Although I have rarely had a large audience for my work, the readers I do have inspire me. It means a lot to know that I’m reaching the people I want to reach and that they are responding to my writing in ways that please me.

At this point, another motivation to write regularly is my own mental health. During the comparatively rare periods in which I haven’t had regular writing assignments, I’ve drifted in and out of a paralytic state that I now recognize as depression.

What is your favorite part of your writing process and what do you most like about it?

My favorite part of the writing process is the initial stage when I’m doing research and formulating ideas. If I’m in a groove, that work fills me with positive energy and generates enough hope to get me through the most difficult part of the process, which is when I sit down at my laptop and try to come up with a way into my piece.

Where do you do most of your writing and why is that your chosen place?

I do most of my writing at home, in the wee hours of the morning. The official reason for this is that I work for a magazine based in Belgium and need to communicate with my editor when it’s morning in Europe. But I also find it difficult to work when I might be interrupted by my family. Although my kind of ADHD makes it possible for me to focus intently when the setting is right, it also leads me to be easily distracted. Interestingly, during daytime hours I typically find it easier to write in a crowded café, where the ambient noise helps to offset the tendencies of my own brain.

Whose books do you most like to read and why?

These days, I am more likely to listen to a well-narrated audiobook than to read a physical one. I suffer from a kind of dyslexia that makes it difficult for me to match up the end of lines, which often causes me to get stuck in a loop, staring at the same page for minutes on end. Although this dyslexia has always been a problem, it became much worse after I endured a serious health crisis and long hospitalization in 2021.

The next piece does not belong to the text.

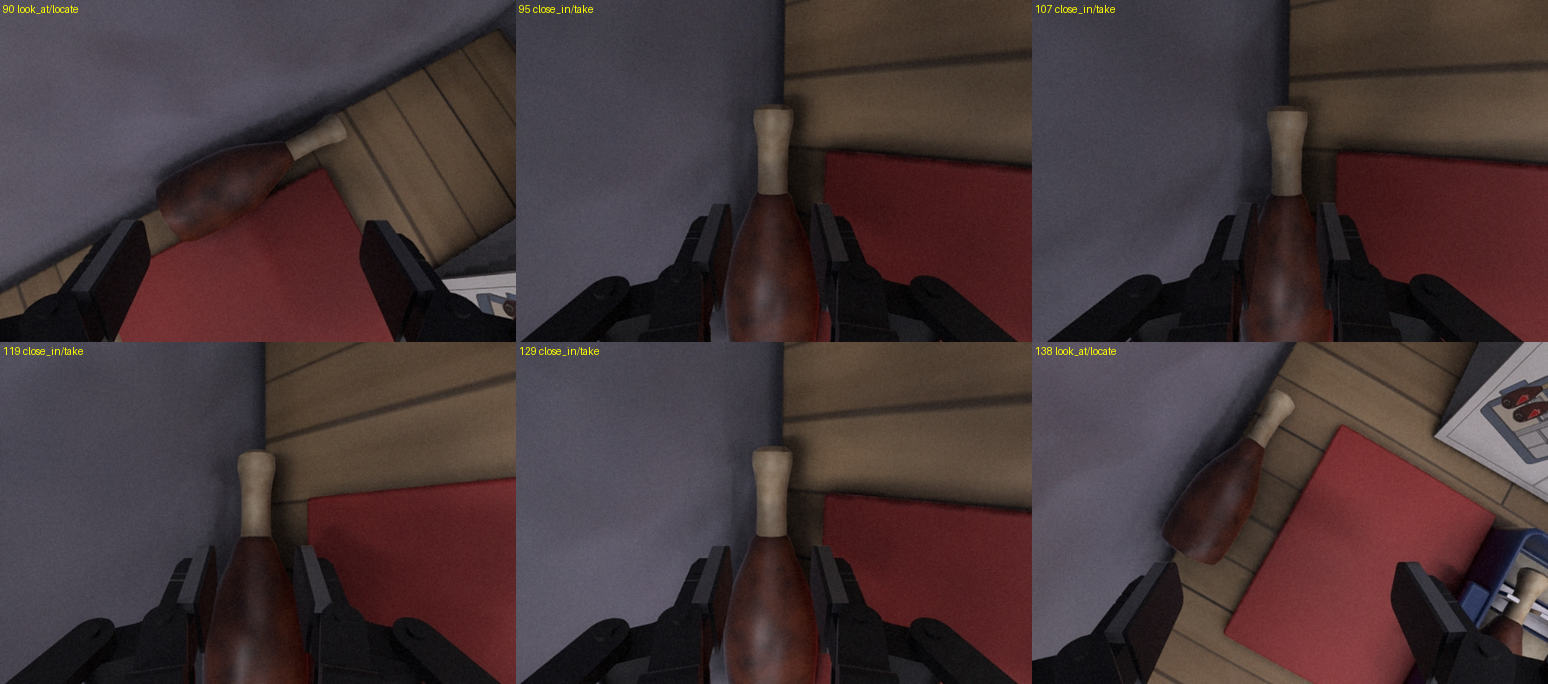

That is why, when I returned to Thomas Mann’s novel The Magic Mountain during my long recovery process, I abandoned my paperback for the excellent Audible version. I typically listen while on the go, which helps me to remember text better than when I am sitting in my chair at home. In the case of The Magic Mountain, I experienced the second half of the book while learning to hike again on my favorite trail in the Catalina Mountains north of Tucson. I wrote a long piece about the novel, broken into three parts, for The Battleground, incorporating photos I had taken during my hikes. Although most pieces of mine attract more readers, that one is dear to my heart.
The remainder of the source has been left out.